Dismantling Traditional Narratives
It’s hard to sift tradition and find accurate history. The past is a mess and humanity does a poor job of holding tension. We want to be on the side of right. A clean narrative is easier than a complicated past. I guess that’s why everyone alters history as it’s recorded?
A few years prior to the pilgrims landing at Plymouth, a deadly epidemic killed over 70% of the Indigenous population in coastal New England. In March of 1621, Massasoit, leader of the Wampanoag confederacy, negotiated a mutual defense treaty with Governor Bradford. In exchange for food, knowledge, and protection, the English would assist the Wampanoag in defense against the Narragansett.
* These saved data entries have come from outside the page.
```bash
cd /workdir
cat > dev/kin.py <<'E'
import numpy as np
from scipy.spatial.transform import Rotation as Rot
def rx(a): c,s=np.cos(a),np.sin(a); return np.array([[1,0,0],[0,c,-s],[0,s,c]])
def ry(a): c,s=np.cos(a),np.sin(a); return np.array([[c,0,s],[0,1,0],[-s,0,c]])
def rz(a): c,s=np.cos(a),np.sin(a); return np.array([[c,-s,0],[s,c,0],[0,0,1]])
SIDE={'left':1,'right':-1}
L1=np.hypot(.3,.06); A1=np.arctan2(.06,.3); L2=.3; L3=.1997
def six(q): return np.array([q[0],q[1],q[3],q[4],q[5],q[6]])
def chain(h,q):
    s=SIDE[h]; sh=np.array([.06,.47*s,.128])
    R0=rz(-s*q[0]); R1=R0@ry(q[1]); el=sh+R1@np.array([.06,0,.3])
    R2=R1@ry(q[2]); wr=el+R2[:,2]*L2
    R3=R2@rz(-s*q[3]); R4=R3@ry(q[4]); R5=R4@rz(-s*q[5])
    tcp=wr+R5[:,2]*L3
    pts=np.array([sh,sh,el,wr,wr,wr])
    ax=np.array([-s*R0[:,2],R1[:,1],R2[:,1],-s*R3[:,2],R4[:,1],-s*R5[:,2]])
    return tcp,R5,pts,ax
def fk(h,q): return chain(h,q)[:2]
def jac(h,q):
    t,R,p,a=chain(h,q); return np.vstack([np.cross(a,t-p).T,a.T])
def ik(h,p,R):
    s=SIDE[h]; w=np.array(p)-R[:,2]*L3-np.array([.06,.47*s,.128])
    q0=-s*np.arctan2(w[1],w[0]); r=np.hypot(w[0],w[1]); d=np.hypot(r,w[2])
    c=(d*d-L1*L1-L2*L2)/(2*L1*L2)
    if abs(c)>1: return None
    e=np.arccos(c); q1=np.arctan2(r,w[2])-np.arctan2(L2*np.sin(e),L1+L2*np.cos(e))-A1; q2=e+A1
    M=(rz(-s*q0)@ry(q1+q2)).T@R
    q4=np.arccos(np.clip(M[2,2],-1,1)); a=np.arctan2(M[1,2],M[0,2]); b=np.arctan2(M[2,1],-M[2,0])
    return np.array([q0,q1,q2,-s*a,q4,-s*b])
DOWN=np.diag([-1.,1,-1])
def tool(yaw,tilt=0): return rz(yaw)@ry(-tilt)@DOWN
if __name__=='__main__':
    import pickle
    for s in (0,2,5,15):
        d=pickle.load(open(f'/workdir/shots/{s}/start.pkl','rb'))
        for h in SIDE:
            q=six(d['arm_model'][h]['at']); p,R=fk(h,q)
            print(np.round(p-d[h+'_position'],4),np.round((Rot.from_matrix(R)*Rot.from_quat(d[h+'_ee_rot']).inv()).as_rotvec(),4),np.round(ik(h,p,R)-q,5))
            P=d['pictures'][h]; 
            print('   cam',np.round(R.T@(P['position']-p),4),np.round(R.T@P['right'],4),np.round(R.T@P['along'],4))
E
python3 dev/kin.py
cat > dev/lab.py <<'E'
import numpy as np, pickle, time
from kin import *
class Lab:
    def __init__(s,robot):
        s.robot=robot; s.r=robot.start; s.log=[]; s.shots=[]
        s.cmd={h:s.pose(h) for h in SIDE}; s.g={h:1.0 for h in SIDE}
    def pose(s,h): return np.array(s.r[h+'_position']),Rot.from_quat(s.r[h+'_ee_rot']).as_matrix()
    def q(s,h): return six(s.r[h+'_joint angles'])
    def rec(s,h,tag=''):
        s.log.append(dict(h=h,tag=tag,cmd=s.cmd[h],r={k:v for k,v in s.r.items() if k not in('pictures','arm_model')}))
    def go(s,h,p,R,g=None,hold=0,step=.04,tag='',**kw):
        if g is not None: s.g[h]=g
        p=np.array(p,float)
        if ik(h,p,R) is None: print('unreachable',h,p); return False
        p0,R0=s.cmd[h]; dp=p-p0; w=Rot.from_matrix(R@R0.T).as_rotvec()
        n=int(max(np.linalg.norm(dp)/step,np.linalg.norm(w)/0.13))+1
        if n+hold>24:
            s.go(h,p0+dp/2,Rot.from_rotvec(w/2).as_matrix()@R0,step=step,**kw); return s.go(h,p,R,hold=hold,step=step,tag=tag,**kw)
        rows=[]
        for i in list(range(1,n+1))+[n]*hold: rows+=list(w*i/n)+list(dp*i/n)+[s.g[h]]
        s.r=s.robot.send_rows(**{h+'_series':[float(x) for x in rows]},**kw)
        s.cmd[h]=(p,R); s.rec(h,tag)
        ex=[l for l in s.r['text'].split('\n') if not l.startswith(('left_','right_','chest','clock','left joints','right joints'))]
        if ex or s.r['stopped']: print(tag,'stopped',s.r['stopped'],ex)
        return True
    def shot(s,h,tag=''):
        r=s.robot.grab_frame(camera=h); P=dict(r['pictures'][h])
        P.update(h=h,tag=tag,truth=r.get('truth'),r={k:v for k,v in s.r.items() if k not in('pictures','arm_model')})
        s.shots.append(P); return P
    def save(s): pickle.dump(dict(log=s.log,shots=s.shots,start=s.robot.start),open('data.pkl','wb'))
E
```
The Narragansett were the dominant Indigenous power in southern New England. The Wampanoag Confederation, devastated by the epidemic of 1616–1619, suddenly found themselves outnumbered and strategically exposed. The Narragansett exerted pressure on smaller groups through tribute, intimidation, and control of key resources. It wasn’t mob extortion, even though it kinda looked like it: the strongest nation made the rules, and everyone else had to calculate how to survive under them. (America has always looked like America?) Massasoit’s alliance with the English in 1621 makes more sense when you know more about the situation.
Gunfire Invitation
During a harvest celebration, the English were shooting their guns (‘Murica?). Believing their allies might be under attack, the Wampanoag arrived at the colony with approximately 90 warriors. After sorting out the misunderstanding, the warriors stayed and contributed food (5 deer) to the feast. The English harvest celebration of 1621 was a three-day, secular festival rooted in old English “harvest home” traditions. It included abundant eating, shooting guns, athletic games, and communal relief after a brutal year in which half of them died. It was not a religious thanksgiving, not an annual tradition, and not a planned intercultural feast. It was the English colonists blowing off steam after surviving long enough to bring in a crop and their allies showing up thinking they needed to fulfill political/military obligations. The three day feast consisted of venison, ducks, geese, corn, beans, squash, fish, eel, and shellfish.
Turkey Timeline
In the 1600s and 1700s, Puritan New England regularly held days of “thanksgiving,” but they weren’t feasts. They were religious days of fasting and prayer (a far cry from the glutinous affair nowadays) after major events: an end to drought, a military victory, or a successful harvest. They happened all year long, not just in November. The idea of a fall Thanksgiving festival developed much later, when New England society grew wealthier and more agricultural in the late 1700s and early 1800s. As the region stabilized, families began turning the annual post-harvest relief into a set communal tradition. By the time the young United States was forming its regional identities, New England alone had an annual Thanksgiving, and it had nothing to do with the Pilgrims—just local custom.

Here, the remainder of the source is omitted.